Dublin home-recording experimenter Ghost Motel released their longest album to date this month – and ‘hopeful’ has a great deal to get entwined by and indeed be hopeful about.
Slow-paced, deliberately immediate in recording and filled with intense and intimate moments – it’s a sonic cousin of very early Devendra Banhart and a less arch-inclined Kimya Dawson- in its first take, naïve creations; the melodic simplicity reminds me also of Vashti Bunyan’s open-hearted expression – and there’s a child-like, lullaby quality to it all that adds to the ‘drifting off to dream land’ textures- but a tone of sadness also hangs like blue smoke over everything. There’s depth here despite the spontaneous sonic capture.
Opener ‘fear’ is a slow-burned, melancholic meander that draws you in with surprising lyrical details and subtly beautiful vocal melodies – and when the melodica arrives it provides cathartic counterpoint; it’s a superb example of less is more production -a few chords… a few simple notes…that yearning, near whispered voice: it works beautifully. Like the best home-recorded music, it feels like it wasn’t made necessarily to be overtly publicly pushed – these feel like private intrusions into someone’s inner world- the red record button flashing semaphore into the secrets of the night.
‘time dump’’s brushes of creaking banjo add another subdued element to these songs’ early hours utterances, the importance of capturing a moment outweighing any nod to perfectionism; there are misplaced notes, rhythm shifts and melodic falters but this makes these intimate diary entries all the more precious (to these ears at least) – like a momentary window into an utterly insular world, where to have edited or overdubbed unduly would have resulted in losing that magic of the moment.

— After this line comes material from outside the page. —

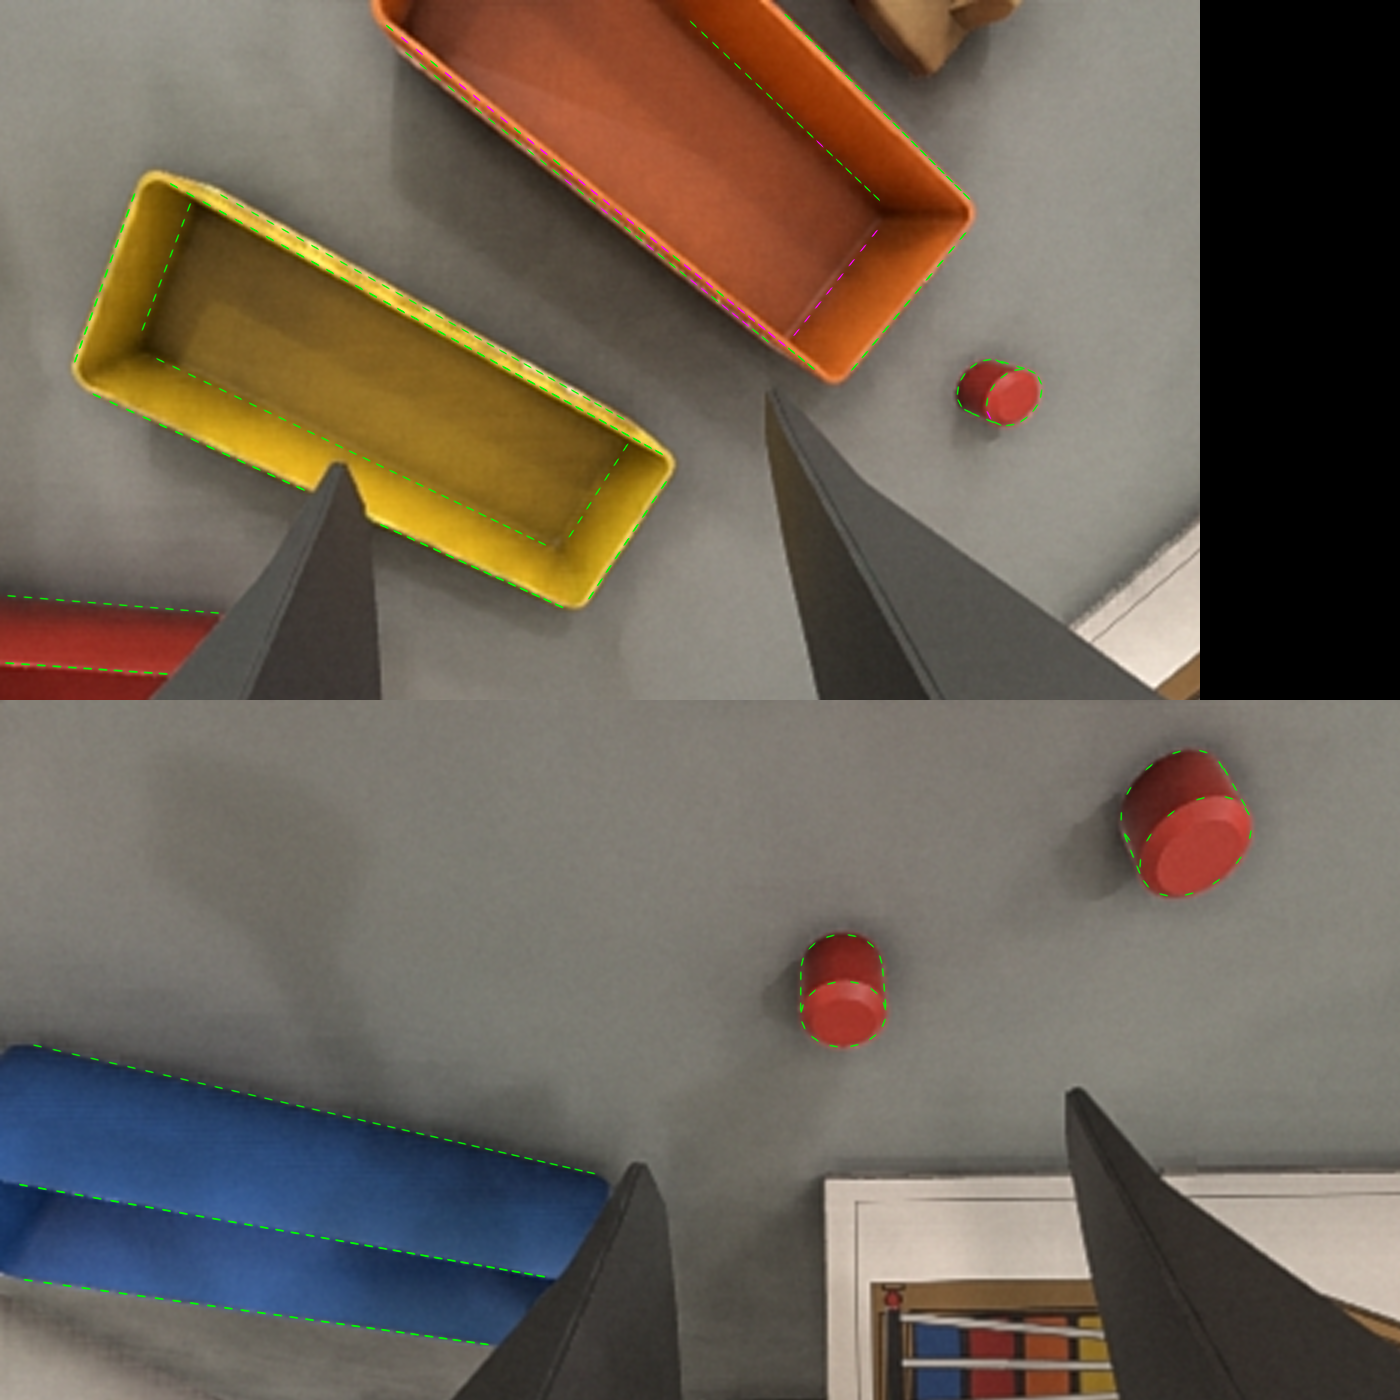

‘old world sparrow’ spins its nursery rhyme sense of wonder as the album draws to its conclusions- glockenspiel, melodica and those gently strummed guitars painting more soporific sonic landscapes to fall in love with. It’s a real highlight – and its melody lingers long in the mind after it’s gone- gently digging its claws in and not letting go.
It gives me hope (and I don’t fully know why) that there are folk out there capturing these quiet moments to tape. I doubt many will hear this music but I hope that a good few do – as in its hushed directness it speaks, unencumbered by expectation, straight to the centre of my worn out heart. I am cheered immeasurably by its creation – a friendly ghost haunting my dreams.